Pero desde que Gerencia decretó quitarnos los taburetes, me vino una idea de mí mismo formando parte de un ejército de autómatas de pie, que me produjo un rechazo absoluto. Así es que tuve que inventarme algo.

De acuerdo, aquí estamos alineados. Pero en este escaso medio metro de espacio que tengo detrás de caja, yo decidiré a qué ejército pertenecer.

Y eso es lo que hago desde entonces.

Recluto a mis soldados para el pelotón de los sensibles.

Este pelotón imaginario, lo formo entre los clientes que pasan por caja. Ya he dicho la razón por lo que lo hago. Por los taburetes. Pero hay dos motivos más. Uno, para pasar el rato y dos, porque necesito creer que existe.

El alistamiento en mi pelotón, funciona de la siguiente manera.

Cuando alguien me mira a los ojos para darme los buenos días o las buenas tardes, es cuando comienzan mis pesquisas para saber si es uno de los míos. Lo siguiente, es observar cómo va dejando la compra sobre la cinta transportadora. Si lo hace de manera brusca o si, por el contrario, lo hace reposadamente, tomándose su tiempo. Estando presente.

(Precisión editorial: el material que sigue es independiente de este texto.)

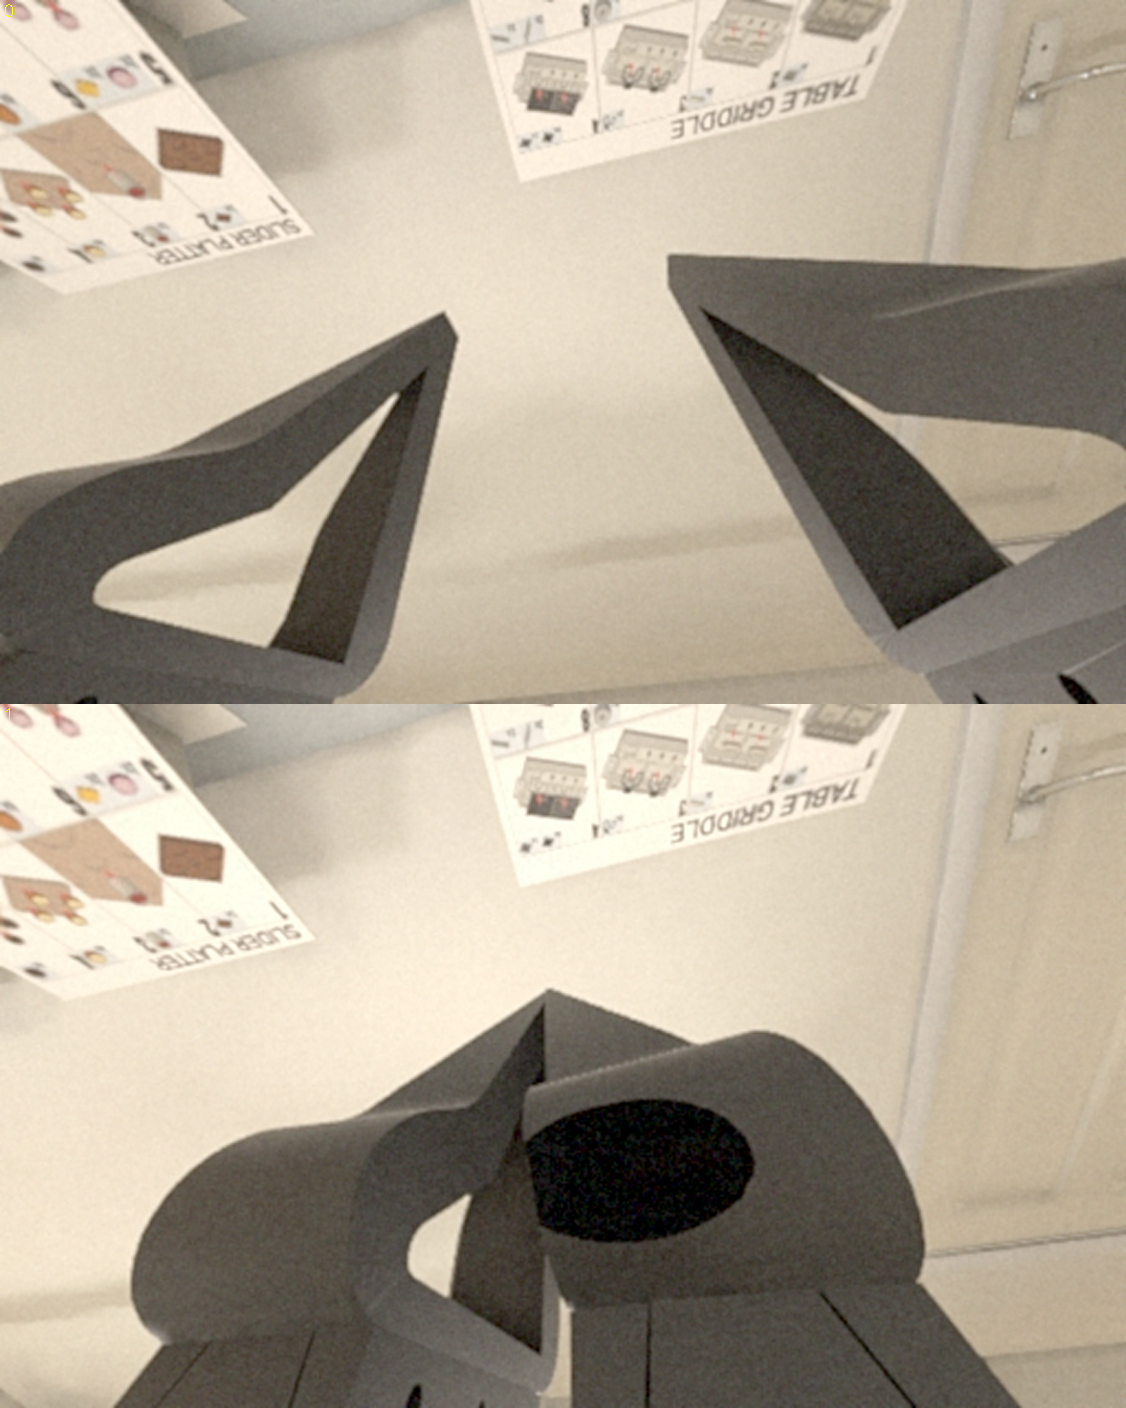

También me fijo en si lleva consigo su propia bolsa o, en caso de no haberla traído, si realmente le fastidia tener que pedirme una y consumir más plástico.

Si todo va en la línea que considero que es la propia de un ser sensible que está despierto, entonces hago algún tipo de comentario absurdo con el objetivo de volver a encontrarme con sus ojos. Si el que hasta ahora era un cliente me devuelve la mirada, entonces sé que sí. Que ese ser humano ha sido capaz de verme más allá de mi rol como empleado.

Y si ha podido verme a mí por encima de este uniforme, es porque esa hermosa criatura es capaz de ver mucho más allá de la supuesta apariencia de las cosas.

Si además se despide deseándome un buen día, ahí lo tengo.

Es del pelotón de los sensibles.

Reclutado.

Cuando esto sucede, saco mi pequeña libreta del bolsillo del pantalón y apunto en ella que hay un soldado más. No indico ni su sexo ni cualquier otra estupidez que intente clasificarlo. Sólo marco un nuevo palito.

Ellos aún no lo saben. Pero forman parte del único ejército del mundo capaz de cambiarlo, sin pegar un solo tiro. Porque están despiertos. Así de simple.

Cada día parece que apunto a más soldados sin uniforme.

Hoy haré el recuento. Si verifico que, en cada jornada, aumenta el número de seres humanos que dejan de ser meros clientes para formar parte de mi pelotón, entonces, podré confirmar mis intuiciones.

Que yo no soy un bicho raro.

Que los raros, son los que nos han quitado los taburetes en el supermercado.

Esos que no son capaces de ponerse en el lugar del otro. Esos que sólo entienden el lenguaje de la economía y de la imagen. Esos que andan dormidos. Esos que, aunque sean de mi misma especie, poco tienen que ver conmigo y con mi pelotón de los sensibles.

Termina mi turno. Paro la caja registradora y me dirijo a quitarme el uniforme. Vuelvo a poner mi huella dactilar y me despido de mis compañeros.

Sigue haciendo frio. Cojo el autobús de vuelta a casa.

A mitad de camino observo cuantas personas no van mirando el móvil. Cinco. Tres más que en mi viaje de ida.

Saco mi libreta y también lo apunto.

Sí. Creo que mañana comenzaré a recoger firmas para que nos devuelvan los taburetes.